The Thirty-seventh Congress (1861-63) had been more ready to borrow than to tax. In all its experience until 1861 the United States had met no crisis in which large revenues had been required. In the thirty preceding years its total annual receipts had ranged from $20,000,000 to $81,000,000, while in the fiscal year in which the war began the total had reached $83,000,000, of which $41,000,000 were loans rather than revenue. Since the panic of 1857 the Treasury had faced a deficit at the end of each year, and had been compelled not only to spend its accumulated surplus on current needs, but to borrow heavily. The tariff duties, collected at the custom-houses, were, as they always had been, the mainstay of the revenue. But these had not met the needs of the three lean years before the war.

Had there been no war, the disordered finances of the United States might, in 1861, have called for corrective measures and new taxes, and these could not have become effective before 1862 or 1863. As it was, loans were resorted to for first-aid. In 1862 they alone were more than six times as great as the total receipts of 1861; in 1865 they were nearly three times as great as in 1862. Taxes were authorized more reluctantly than loans, they became profitable more slowly, and did not, until the last year of war, reveal the fiscal capacities of the United States.

The favorite national tax of the United States had always been the tariff. Supplemented by miscellaneous items which included no internal revenue after 1849, and no direct tax after 1839, it carried most of the financial burdens. Whether parties preferred it high or low, or levied it for protection or for revenue, they had continued to cherish it as a fiscal device, and had acquired no experience with alternate sources of supply. Like the army of the United States, which in time of war had to break in its volunteer levies before it could win victories, the Treasury and Congress had to learn how to tax before they could bring the taxable resources of the United States to supplement the loans.

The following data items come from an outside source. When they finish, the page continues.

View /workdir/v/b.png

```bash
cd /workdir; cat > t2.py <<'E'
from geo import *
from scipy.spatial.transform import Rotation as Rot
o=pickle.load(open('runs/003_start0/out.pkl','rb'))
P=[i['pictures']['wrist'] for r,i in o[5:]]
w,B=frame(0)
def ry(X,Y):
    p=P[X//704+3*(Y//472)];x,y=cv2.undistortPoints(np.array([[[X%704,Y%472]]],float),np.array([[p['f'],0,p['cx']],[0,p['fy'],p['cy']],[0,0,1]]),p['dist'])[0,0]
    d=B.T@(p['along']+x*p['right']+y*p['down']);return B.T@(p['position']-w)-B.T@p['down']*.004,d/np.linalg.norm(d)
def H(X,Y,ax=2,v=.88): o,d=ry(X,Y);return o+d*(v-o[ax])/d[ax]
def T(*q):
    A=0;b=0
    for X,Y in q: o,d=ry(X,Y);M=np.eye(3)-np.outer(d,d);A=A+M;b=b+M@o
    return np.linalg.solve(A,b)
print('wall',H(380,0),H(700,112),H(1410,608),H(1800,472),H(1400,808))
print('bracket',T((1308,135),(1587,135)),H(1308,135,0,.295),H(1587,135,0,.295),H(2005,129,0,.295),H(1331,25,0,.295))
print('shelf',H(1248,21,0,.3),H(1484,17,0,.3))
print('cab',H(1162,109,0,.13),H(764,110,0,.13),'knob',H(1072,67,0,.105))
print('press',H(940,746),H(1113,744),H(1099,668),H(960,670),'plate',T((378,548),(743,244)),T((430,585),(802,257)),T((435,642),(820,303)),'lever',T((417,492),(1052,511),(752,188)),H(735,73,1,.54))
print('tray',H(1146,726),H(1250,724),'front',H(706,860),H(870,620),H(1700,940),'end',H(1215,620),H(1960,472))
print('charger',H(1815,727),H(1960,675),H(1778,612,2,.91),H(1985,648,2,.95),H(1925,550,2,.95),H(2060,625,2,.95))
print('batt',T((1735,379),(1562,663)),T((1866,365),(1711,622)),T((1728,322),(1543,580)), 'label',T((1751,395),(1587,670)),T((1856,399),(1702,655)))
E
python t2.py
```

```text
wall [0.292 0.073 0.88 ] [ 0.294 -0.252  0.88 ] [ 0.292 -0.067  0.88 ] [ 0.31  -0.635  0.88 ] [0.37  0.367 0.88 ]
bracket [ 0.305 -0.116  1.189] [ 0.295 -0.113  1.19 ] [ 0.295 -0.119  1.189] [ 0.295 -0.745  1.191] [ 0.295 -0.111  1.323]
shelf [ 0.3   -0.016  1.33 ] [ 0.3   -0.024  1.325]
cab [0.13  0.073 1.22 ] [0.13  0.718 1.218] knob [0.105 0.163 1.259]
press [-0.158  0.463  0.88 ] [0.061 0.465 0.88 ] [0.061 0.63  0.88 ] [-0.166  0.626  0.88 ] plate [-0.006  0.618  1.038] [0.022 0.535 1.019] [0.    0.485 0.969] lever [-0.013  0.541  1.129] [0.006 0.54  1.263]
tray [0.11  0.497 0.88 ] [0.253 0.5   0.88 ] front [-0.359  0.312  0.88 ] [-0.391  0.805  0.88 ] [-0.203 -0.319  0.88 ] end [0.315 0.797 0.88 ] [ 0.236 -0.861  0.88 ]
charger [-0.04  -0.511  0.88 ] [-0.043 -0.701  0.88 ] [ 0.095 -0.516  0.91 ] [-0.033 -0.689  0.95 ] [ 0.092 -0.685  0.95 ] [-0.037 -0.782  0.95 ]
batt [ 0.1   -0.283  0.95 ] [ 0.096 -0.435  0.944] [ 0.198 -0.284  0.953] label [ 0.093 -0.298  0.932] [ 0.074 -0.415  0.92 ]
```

The tariff was revised and increased several times between 1861 and 1865, and yielded its greatest return, $102,000,000, in 1864. The result was due to both the swelling volume of imports and the higher rates. Like all panics, that of 1857 had lessened the buying capacity of the American people. In hard times luxuries were sacrificed and treasury receipts were thereby greatly curtailed. A return to normal conditions of business would have been visible by 1861 had not war obscured it. Steadily through the war a prosperous North and West bought more foreign goods regardless of the price.

The rate of tariff was based upon the probable revenue, the protective principle, and the tax burdens already imposed upon American manufacturers. Not until 1863 were the internal or direct taxes noticeable, but in 1864 these passed the tariff as a source of revenue, with a total of $116,000,000. In 1866 this total was swollen to $211,000,000. Like the tariff, the income, excise, and direct taxes were often revised and raised, and many of the tariff increases were dependent upon them. When the American manufacturer, who already declared that he could stay in business only because the tariff protected him from European competition, found himself burdened with a tax on his income and with others upon his commercial transactions and his output, he complained bitterly of the disadvantage at which he was placed. To equalize his burdens, the import rates were repeatedly raised against the foreigner. By the end of the war, the tariff exceeded anything known in American experience, and was fixed less with the intention of raising revenue than of enabling the American producer to pay his internal tax. Less than $85,000,000 were collected from the customs in 1865; while $211,000,000 came from internal sources.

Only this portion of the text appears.